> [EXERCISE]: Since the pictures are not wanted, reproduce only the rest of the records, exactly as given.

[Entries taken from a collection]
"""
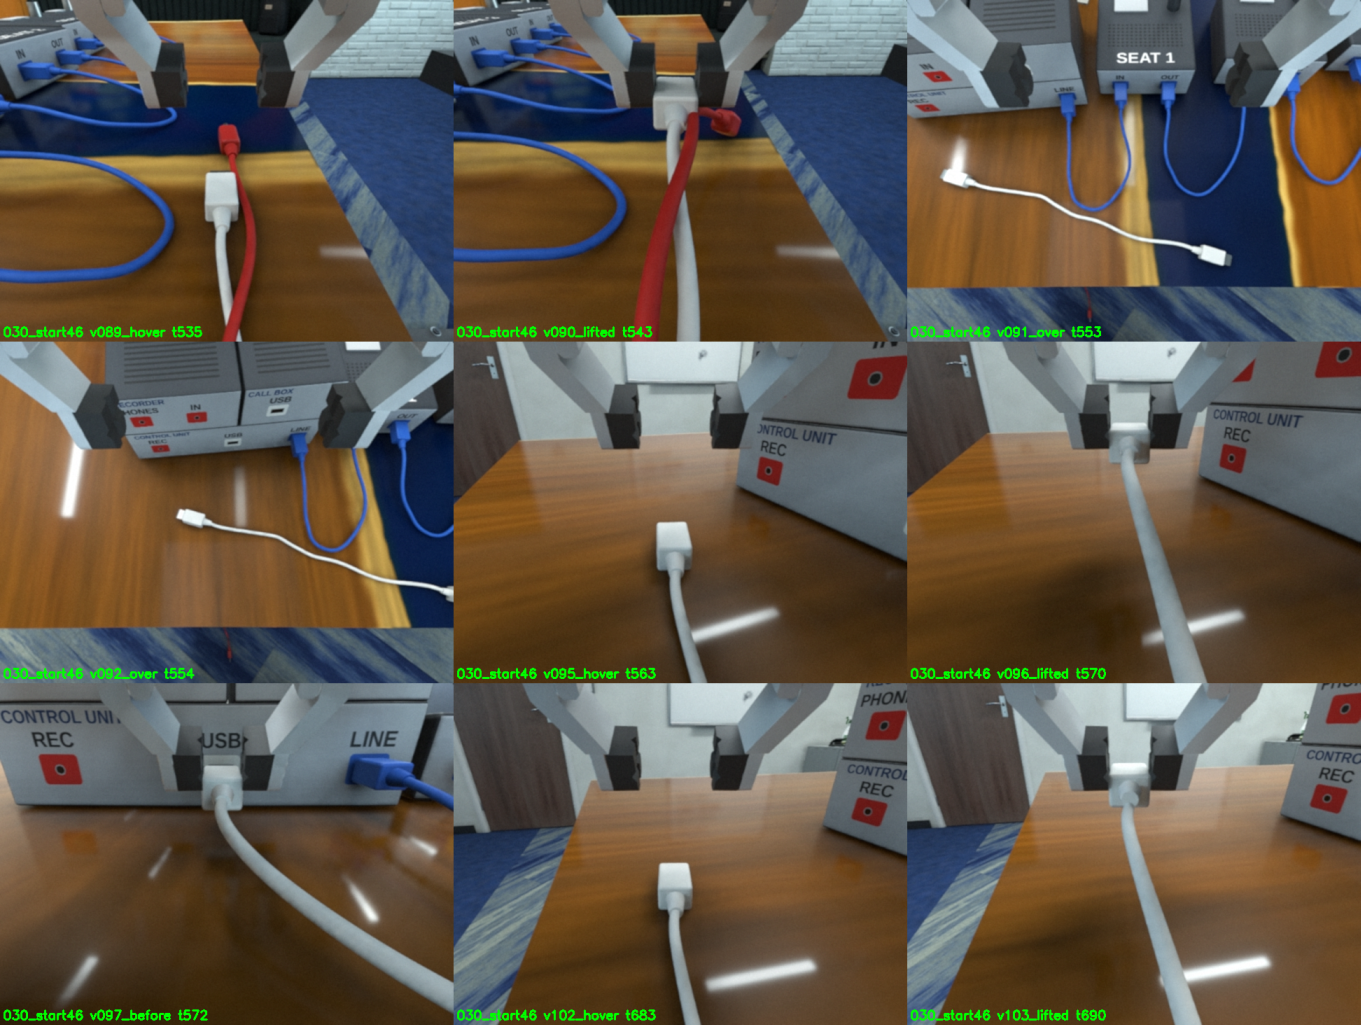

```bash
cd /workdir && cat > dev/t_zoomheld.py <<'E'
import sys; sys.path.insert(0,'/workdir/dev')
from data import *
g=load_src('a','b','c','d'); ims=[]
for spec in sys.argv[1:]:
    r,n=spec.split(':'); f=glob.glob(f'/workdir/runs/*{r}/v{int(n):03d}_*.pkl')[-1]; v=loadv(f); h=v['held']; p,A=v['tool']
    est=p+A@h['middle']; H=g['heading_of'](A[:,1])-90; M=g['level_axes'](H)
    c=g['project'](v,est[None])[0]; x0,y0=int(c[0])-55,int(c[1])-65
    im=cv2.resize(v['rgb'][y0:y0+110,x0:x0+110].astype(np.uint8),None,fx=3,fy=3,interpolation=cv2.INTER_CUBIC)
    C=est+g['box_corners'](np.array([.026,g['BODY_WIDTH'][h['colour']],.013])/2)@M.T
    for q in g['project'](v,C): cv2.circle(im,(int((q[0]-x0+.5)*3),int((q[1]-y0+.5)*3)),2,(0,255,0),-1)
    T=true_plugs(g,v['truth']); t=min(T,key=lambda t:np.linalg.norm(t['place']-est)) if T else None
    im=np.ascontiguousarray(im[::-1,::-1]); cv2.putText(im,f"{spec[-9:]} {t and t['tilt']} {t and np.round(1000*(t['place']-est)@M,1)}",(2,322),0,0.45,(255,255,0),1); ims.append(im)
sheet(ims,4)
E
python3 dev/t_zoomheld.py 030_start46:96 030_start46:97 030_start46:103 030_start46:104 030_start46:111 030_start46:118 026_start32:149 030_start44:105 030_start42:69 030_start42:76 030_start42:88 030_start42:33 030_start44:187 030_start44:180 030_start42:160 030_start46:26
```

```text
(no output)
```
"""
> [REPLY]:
```bash
cd /workdir && cat > dev/t_zoomheld.py <<'E'
import sys; sys.path.insert(0,'/workdir/dev')
from data import *
g=load_src('a','b','c','d'); ims=[]
for spec in sys.argv[1:]:
    r,n=spec.split(':'); f=glob.glob(f'/workdir/runs/*{r}/v{int(n):03d}_*.pkl')[-1]; v=loadv(f); h=v['held']; p,A=v['tool']
    est=p+A@h['middle']; H=g['heading_of'](A[:,1])-90; M=g['level_axes'](H)
    c=g['project'](v,est[None])[0]; x0,y0=int(c[0])-55,int(c[1])-65
    im=cv2.resize(v['rgb'][y0:y0+110,x0:x0+110].astype(np.uint8),None,fx=3,fy=3,interpolation=cv2.INTER_CUBIC)
    C=est+g['box_corners'](np.array([.026,g['BODY_WIDTH'][h['colour']],.013])/2)@M.T
    for q in g['project'](v,C): cv2.circle(im,(int((q[0]-x0+.5)*3),int((q[1]-y0+.5)*3)),2,(0,255,0),-1)
    T=true_plugs(g,v['truth']); t=min(T,key=lambda t:np.linalg.norm(t['place']-est)) if T else None
    im=np.ascontiguousarray(im[::-1,::-1]); cv2.putText(im,f"{spec[-9:]} {t and t['tilt']} {t and np.round(1000*(t['place']-est)@M,1)}",(2,322),0,0.45,(255,255,0),1); ims.append(im)
sheet(ims,4)
E
python3 dev/t_zoomheld.py 030_start46:96 030_start46:97 030_start46:103 030_start46:104 030_start46:111 030_start46:118 026_start32:149 030_start44:105 030_start42:69 030_start42:76 030_start42:88 030_start42:33 030_start44:187 030_start44:180 030_start42:160 030_start46:26
```

```text
(no output)
```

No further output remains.